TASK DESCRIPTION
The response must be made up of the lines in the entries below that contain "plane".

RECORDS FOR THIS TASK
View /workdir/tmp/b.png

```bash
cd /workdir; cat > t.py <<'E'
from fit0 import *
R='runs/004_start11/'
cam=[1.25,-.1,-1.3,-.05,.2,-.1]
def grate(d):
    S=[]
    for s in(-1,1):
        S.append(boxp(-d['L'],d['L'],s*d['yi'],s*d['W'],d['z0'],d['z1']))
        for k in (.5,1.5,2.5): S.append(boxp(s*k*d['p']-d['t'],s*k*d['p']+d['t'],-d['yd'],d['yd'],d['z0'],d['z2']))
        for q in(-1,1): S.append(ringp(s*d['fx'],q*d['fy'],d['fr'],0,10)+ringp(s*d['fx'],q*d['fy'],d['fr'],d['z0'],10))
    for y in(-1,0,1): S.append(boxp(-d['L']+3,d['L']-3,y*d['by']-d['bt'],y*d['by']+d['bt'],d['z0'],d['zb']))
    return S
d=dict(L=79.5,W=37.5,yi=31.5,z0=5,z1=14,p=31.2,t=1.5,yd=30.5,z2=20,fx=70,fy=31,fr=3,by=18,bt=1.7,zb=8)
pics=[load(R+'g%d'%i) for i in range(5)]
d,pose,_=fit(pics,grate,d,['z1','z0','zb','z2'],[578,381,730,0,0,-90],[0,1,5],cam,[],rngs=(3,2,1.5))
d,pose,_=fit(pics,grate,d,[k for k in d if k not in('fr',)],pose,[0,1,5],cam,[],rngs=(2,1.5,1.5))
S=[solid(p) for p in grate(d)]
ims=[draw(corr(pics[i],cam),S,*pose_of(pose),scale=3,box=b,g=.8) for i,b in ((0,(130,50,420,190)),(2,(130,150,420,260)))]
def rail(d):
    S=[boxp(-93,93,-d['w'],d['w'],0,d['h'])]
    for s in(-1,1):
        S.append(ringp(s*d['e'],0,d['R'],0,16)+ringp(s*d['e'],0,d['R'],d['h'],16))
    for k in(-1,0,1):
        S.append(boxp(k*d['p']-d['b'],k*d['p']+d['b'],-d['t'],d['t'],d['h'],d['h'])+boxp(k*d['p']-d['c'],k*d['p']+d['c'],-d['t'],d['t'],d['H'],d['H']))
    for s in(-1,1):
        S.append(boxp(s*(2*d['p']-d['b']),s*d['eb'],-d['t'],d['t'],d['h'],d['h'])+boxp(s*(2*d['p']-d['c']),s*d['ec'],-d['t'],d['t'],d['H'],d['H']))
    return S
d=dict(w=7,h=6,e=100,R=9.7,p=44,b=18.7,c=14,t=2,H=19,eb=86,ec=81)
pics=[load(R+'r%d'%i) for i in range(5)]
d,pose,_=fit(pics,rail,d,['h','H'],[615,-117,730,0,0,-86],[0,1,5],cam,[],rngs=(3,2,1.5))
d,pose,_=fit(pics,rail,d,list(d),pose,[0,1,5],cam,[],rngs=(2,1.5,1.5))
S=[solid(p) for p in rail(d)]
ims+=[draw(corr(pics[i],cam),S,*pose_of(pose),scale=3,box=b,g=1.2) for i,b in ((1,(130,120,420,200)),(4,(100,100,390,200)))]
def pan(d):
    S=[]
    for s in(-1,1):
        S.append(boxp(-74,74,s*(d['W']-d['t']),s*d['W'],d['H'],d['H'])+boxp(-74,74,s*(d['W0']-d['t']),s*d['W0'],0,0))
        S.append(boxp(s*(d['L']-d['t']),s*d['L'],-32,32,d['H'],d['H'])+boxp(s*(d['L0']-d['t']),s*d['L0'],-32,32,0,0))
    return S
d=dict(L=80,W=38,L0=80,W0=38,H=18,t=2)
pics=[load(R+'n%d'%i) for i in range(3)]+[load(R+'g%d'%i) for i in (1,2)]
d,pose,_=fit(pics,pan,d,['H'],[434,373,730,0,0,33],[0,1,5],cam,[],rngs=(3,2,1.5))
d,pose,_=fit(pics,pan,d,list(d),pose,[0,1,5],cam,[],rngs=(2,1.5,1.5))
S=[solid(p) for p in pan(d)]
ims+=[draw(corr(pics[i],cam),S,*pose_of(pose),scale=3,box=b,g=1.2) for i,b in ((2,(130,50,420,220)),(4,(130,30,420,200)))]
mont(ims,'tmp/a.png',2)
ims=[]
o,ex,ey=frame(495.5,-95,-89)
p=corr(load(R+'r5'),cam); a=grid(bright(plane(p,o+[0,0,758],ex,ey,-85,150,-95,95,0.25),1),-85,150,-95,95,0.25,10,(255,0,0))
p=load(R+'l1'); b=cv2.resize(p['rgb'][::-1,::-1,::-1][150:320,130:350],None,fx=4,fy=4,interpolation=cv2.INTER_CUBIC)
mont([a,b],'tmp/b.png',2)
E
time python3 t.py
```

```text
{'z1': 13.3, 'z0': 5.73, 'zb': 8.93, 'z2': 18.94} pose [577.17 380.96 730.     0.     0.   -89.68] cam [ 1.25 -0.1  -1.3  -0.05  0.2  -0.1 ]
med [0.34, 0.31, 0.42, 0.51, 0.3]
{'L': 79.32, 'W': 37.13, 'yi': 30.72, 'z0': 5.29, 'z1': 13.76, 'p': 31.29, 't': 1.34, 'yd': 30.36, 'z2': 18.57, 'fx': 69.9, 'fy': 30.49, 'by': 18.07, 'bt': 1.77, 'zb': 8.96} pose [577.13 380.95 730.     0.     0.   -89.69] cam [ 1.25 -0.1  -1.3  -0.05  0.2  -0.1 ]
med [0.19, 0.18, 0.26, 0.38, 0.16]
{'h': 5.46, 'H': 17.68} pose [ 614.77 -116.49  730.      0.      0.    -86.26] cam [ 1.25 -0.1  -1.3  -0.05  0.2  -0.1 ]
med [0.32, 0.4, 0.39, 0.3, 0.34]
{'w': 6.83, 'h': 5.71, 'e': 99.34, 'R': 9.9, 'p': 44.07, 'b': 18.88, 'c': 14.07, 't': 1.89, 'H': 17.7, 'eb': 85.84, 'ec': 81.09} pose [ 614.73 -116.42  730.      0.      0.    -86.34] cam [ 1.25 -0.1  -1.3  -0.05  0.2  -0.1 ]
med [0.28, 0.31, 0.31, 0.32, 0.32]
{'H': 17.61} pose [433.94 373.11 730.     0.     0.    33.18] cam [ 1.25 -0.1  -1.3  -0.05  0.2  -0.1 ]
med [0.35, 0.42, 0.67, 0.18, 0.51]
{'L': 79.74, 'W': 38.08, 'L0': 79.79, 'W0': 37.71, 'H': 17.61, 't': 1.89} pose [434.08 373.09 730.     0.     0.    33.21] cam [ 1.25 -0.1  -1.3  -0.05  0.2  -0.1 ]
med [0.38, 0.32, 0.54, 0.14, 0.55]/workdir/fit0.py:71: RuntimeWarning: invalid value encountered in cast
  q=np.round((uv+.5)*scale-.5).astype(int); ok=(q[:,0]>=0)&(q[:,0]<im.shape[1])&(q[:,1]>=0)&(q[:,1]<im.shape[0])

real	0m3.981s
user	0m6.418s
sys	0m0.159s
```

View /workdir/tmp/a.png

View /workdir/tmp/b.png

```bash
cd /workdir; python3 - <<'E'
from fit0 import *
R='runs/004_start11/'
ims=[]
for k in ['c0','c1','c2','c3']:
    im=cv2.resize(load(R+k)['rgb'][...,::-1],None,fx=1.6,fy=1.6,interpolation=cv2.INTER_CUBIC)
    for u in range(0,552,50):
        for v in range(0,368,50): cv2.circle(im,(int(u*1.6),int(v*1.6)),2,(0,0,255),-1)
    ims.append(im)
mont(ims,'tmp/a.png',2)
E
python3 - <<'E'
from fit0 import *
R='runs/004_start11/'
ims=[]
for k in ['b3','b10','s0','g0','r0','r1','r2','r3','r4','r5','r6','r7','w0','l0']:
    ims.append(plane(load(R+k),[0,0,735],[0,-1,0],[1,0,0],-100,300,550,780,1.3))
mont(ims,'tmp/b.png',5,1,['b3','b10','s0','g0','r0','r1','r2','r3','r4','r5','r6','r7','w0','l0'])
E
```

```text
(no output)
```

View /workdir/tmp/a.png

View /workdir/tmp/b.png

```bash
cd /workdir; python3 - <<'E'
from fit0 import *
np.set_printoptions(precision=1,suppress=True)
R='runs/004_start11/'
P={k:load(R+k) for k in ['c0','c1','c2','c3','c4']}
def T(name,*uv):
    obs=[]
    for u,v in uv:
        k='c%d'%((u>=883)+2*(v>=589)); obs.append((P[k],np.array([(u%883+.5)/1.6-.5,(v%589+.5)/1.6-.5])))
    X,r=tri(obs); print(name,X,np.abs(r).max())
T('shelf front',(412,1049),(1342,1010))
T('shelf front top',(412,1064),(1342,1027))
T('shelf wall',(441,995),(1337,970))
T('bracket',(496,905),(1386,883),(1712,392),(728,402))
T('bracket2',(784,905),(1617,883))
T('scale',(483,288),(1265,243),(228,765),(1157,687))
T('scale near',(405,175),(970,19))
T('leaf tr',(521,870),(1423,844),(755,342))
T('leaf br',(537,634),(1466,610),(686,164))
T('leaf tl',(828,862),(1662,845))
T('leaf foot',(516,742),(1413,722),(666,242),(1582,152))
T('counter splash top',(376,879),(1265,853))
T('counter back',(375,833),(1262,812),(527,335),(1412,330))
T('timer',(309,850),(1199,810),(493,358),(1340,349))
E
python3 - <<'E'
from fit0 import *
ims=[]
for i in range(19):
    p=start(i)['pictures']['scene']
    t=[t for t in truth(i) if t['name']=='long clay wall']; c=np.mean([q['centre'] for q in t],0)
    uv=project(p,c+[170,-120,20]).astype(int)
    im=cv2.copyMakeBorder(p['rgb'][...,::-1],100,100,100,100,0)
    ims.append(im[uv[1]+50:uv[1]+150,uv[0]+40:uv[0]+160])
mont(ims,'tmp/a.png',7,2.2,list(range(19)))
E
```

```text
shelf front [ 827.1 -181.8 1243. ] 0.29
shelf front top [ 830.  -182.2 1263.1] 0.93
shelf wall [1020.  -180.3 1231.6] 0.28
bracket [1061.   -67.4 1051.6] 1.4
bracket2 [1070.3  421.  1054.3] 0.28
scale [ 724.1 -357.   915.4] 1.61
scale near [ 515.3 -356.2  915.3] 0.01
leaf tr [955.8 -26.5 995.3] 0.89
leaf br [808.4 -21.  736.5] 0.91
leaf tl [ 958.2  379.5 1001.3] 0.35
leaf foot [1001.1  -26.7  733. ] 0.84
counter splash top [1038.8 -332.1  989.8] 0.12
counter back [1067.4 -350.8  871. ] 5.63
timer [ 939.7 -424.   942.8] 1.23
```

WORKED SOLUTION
p=corr(load(R+'r5'),cam); a=grid(bright(plane(p,o+[0,0,758],ex,ey,-85,150,-95,95,0.25),1),-85,150,-95,95,0.25,10,(255,0,0))
    ims.append(plane(load(R+k),[0,0,735],[0,-1,0],[1,0,0],-100,300,550,780,1.3))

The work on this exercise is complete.